Also called: JRA, Juvenile Chronic Arthritis

- Summary
- About juvenile RA
- Types and differences
- Signs and symptoms
- Diagnosis methods
- Treatment and prevention
- Questions for your doctor

Reviewed By:
Vikas Garg, M.D., MSA

Types and differences of JRA

Juvenile rheumatoid arthritis (JRA) is divided into three categories, which are characterized by the number of joints and other body systems affected. These categories are:

  • Pauciarticular JRA. This form involves four or fewer joints. It is the most common form of JRA and affects half of the children with the disease, according to the National Institutes of Health (NIH). Pauciarticular JRA usually involves the larger joints, such as the knee, ankle, wrist or shoulder. It usually occurs asymmetrically, affecting a joint on only one side of the body (e.g., one knee). Children with pauciarticular JRA frequently have eye inflammations.

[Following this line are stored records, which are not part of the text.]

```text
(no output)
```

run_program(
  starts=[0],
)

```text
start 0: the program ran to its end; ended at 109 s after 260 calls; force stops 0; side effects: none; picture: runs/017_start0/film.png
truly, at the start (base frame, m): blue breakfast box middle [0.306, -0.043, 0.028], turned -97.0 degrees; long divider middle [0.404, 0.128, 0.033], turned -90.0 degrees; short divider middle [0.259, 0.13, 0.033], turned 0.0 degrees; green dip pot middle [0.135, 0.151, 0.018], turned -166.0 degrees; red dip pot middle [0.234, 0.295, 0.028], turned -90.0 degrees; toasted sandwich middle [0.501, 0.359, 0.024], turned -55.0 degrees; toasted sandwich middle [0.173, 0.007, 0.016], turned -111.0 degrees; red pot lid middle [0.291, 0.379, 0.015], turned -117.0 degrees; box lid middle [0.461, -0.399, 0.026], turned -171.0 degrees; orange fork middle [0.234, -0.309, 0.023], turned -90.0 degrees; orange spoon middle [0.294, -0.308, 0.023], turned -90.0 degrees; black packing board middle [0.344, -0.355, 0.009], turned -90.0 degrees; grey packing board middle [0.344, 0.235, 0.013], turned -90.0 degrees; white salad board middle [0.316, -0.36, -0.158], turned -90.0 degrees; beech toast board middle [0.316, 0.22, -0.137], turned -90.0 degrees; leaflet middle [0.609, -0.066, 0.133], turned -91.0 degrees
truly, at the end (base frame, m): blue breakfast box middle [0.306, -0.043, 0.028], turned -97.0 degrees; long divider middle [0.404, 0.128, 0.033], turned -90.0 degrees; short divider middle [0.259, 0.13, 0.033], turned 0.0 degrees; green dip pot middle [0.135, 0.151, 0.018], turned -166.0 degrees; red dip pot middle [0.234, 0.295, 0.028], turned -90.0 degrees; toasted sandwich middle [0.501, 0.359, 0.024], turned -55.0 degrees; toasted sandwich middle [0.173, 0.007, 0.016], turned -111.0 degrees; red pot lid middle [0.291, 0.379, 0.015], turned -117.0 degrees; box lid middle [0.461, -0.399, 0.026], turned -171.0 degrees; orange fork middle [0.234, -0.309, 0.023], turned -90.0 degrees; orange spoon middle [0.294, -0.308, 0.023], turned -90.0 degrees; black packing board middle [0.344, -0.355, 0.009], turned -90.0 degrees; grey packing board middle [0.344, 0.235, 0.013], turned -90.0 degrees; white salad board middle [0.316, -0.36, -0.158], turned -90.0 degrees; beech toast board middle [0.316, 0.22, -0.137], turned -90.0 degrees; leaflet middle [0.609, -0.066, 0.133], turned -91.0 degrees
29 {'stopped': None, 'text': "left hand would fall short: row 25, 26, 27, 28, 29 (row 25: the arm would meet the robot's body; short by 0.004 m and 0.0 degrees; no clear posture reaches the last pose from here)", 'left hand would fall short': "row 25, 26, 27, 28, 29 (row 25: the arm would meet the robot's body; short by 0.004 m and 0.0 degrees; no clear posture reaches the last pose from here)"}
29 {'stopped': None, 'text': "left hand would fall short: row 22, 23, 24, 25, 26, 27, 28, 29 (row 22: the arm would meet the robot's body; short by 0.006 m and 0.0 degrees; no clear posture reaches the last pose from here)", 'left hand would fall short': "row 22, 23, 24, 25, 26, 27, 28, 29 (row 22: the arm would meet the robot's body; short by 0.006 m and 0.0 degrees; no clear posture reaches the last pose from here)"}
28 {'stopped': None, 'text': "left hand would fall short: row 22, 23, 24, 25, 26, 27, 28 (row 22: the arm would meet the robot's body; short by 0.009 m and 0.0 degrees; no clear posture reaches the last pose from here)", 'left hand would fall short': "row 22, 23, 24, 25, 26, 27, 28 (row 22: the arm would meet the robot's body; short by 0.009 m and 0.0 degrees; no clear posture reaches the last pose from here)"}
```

  • Polyarticular JRA. This form affects five or more joints and is more common in girls than boys. It involves the small joints in the fingers and hands, and usually occurs symmetrically, in the same joints on both sides of the body. The knees and hips are also commonly affected. Some children may have jaw pain, which can cause discomfort when chewing and may affect eating habits. Polyarticular JRA is more severe and may also include eye inflammations. It affects about 30 percent of children with JRA, according to the NIH. Some children with polyarticular JRA actually have adult rheumatoid arthritis that develops at an early age.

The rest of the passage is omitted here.